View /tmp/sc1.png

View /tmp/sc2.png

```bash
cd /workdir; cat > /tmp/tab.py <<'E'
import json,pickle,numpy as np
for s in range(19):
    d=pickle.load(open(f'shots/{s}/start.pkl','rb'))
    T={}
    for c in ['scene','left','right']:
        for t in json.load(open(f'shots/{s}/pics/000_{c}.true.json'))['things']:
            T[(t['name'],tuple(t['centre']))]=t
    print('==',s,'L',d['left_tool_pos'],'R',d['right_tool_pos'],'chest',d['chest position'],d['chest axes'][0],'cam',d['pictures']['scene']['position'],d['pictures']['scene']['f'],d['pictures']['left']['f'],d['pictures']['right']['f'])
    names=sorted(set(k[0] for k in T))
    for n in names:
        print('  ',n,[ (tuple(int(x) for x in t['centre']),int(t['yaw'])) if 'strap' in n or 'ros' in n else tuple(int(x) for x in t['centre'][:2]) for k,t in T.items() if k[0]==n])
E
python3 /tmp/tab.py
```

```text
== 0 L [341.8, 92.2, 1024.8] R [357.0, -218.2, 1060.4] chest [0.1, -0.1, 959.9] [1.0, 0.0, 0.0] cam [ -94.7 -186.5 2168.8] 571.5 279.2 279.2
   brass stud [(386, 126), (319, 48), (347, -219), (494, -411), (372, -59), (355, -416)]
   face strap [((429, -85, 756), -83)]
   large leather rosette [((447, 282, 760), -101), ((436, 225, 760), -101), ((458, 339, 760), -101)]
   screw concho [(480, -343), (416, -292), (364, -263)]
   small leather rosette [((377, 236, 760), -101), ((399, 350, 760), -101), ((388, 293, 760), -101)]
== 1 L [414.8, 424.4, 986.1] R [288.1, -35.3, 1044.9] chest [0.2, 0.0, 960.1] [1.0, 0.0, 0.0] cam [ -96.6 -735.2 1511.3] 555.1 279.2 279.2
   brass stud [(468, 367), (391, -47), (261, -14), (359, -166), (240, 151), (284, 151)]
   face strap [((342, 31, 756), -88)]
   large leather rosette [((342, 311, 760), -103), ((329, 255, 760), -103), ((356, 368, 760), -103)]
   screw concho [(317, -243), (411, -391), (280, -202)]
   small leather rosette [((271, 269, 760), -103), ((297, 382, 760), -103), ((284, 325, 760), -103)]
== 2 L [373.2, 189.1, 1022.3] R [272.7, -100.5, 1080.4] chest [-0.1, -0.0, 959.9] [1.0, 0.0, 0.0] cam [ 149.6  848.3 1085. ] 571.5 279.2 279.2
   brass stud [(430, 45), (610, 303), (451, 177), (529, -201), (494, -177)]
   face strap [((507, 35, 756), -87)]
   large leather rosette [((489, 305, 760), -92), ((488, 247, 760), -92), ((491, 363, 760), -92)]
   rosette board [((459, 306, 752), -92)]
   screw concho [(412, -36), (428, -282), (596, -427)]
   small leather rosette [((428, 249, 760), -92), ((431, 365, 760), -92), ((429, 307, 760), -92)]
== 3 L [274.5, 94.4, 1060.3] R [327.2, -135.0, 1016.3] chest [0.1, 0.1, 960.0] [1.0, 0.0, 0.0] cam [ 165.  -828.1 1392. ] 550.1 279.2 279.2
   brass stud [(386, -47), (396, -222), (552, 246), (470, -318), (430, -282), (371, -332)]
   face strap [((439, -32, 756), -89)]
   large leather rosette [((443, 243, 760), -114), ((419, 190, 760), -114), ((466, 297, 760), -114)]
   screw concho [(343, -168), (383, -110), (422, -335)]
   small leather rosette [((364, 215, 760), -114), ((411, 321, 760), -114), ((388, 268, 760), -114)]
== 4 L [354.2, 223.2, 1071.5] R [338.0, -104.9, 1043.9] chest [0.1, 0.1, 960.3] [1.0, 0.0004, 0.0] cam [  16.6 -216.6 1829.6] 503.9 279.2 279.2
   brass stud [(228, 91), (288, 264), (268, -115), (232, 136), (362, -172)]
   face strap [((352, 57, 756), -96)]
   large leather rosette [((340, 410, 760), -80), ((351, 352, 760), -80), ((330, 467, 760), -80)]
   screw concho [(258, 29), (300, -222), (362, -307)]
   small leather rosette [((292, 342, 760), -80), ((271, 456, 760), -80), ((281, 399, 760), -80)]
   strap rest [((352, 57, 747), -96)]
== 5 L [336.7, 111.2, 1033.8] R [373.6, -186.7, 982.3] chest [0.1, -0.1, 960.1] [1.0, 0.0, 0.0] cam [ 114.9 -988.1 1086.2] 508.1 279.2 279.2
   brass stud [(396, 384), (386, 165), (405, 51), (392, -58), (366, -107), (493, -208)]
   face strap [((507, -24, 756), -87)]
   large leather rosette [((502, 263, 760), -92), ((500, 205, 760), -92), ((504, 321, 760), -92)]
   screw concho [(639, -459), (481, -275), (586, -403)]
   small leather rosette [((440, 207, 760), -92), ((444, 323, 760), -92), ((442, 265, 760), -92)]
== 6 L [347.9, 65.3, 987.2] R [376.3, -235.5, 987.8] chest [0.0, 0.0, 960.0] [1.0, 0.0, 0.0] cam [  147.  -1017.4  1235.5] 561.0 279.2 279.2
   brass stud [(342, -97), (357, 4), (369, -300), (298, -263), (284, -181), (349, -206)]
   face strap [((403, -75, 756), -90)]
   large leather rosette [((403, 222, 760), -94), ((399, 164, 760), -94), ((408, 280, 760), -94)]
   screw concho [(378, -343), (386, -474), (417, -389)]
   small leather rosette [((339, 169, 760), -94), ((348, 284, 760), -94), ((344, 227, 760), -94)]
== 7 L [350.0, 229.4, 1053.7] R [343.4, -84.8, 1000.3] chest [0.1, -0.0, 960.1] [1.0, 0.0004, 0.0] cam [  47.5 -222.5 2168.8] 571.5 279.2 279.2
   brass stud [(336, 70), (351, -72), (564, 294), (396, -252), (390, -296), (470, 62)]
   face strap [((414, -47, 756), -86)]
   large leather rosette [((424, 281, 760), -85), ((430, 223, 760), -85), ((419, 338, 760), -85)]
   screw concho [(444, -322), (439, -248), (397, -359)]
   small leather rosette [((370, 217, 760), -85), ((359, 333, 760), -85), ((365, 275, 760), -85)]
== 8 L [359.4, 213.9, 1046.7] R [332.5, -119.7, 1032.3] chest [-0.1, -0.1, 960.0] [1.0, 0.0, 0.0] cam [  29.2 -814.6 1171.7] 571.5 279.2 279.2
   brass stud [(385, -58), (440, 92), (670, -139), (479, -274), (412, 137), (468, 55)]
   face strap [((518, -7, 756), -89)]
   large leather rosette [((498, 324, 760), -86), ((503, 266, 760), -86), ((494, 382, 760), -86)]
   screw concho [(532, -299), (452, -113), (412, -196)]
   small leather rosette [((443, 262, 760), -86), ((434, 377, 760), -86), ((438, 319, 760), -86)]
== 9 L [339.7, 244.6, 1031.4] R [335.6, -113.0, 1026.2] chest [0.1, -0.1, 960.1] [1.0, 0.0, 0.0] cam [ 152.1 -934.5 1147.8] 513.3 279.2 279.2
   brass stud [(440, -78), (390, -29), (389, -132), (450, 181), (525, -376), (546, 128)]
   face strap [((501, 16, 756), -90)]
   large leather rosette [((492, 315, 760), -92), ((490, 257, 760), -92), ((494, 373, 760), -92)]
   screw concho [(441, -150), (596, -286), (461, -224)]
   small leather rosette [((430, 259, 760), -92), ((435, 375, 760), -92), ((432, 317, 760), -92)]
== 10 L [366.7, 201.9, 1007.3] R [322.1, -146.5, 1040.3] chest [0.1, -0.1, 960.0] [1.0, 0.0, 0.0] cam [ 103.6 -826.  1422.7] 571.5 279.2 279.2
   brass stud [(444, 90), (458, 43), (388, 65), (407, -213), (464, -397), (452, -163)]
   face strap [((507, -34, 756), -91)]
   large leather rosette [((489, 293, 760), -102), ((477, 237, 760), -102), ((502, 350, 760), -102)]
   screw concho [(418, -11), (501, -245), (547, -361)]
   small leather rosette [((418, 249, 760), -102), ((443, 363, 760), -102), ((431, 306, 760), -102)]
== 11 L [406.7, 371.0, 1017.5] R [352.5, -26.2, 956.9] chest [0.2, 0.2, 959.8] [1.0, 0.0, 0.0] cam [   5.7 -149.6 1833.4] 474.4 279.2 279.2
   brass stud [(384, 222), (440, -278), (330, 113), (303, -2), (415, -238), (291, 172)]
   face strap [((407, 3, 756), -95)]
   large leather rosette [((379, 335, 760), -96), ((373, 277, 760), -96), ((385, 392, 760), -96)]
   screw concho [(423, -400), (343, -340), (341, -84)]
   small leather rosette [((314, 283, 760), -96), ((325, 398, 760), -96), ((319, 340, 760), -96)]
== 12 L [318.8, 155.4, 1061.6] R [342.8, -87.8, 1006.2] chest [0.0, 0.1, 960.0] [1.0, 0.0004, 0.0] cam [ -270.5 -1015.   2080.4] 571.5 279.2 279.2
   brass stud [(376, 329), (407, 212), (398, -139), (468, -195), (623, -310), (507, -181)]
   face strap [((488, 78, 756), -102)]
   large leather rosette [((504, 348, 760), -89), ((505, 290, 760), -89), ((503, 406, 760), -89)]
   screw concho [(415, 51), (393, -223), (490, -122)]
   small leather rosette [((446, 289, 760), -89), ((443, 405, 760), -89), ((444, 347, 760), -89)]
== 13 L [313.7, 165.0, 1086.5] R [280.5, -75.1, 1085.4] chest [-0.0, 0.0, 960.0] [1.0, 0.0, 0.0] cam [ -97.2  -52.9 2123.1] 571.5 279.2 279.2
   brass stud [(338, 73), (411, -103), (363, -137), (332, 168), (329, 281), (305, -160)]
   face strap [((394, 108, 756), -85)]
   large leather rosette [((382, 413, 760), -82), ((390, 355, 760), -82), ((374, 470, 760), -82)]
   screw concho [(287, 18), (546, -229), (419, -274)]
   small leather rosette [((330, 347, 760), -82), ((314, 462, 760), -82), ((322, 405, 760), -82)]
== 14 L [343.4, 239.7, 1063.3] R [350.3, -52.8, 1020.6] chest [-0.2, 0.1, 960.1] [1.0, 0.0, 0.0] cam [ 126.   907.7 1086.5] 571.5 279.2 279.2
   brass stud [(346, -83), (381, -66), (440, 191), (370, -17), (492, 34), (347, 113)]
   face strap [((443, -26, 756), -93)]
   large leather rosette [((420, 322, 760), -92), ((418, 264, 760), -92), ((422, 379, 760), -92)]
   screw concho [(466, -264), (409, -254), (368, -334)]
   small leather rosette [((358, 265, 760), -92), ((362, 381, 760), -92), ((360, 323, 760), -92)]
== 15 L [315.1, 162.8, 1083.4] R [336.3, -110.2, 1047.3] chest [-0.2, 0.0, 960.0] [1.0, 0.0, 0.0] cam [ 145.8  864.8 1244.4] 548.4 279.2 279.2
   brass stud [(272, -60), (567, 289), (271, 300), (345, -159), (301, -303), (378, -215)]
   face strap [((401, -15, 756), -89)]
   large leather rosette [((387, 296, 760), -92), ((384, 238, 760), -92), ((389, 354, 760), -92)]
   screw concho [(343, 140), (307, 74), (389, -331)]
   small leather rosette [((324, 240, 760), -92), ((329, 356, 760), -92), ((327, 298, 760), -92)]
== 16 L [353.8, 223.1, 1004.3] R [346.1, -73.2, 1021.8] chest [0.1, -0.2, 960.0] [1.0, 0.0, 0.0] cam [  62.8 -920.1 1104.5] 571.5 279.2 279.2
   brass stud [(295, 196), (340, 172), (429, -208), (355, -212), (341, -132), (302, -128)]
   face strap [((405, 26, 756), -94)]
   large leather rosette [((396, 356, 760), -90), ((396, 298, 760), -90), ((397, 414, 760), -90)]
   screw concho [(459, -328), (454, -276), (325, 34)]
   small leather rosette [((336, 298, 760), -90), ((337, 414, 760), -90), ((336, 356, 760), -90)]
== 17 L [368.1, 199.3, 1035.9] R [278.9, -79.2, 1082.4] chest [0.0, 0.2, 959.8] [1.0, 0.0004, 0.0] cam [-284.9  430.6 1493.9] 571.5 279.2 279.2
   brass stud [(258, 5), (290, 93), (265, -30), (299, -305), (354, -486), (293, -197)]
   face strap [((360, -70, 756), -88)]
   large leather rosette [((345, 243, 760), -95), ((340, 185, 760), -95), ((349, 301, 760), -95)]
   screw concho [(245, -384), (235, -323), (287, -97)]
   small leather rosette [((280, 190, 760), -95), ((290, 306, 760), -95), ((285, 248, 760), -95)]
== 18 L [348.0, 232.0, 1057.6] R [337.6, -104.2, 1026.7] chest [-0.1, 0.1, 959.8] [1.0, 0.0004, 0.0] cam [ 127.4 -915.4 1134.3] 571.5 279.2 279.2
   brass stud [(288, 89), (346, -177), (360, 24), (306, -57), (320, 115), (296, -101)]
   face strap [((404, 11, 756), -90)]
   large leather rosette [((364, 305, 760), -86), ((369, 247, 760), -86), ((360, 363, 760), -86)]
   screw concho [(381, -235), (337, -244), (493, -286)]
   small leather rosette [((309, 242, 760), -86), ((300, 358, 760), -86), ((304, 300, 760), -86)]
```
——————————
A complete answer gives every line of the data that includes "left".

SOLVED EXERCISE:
    for c in ['scene','left','right']:
    print('==',s,'L',d['left_tool_pos'],'R',d['right_tool_pos'],'chest',d['chest position'],d['chest axes'][0],'cam',d['pictures']['scene']['position'],d['pictures']['scene']['f'],d['pictures']['left']['f'],d['pictures']['right']['f'])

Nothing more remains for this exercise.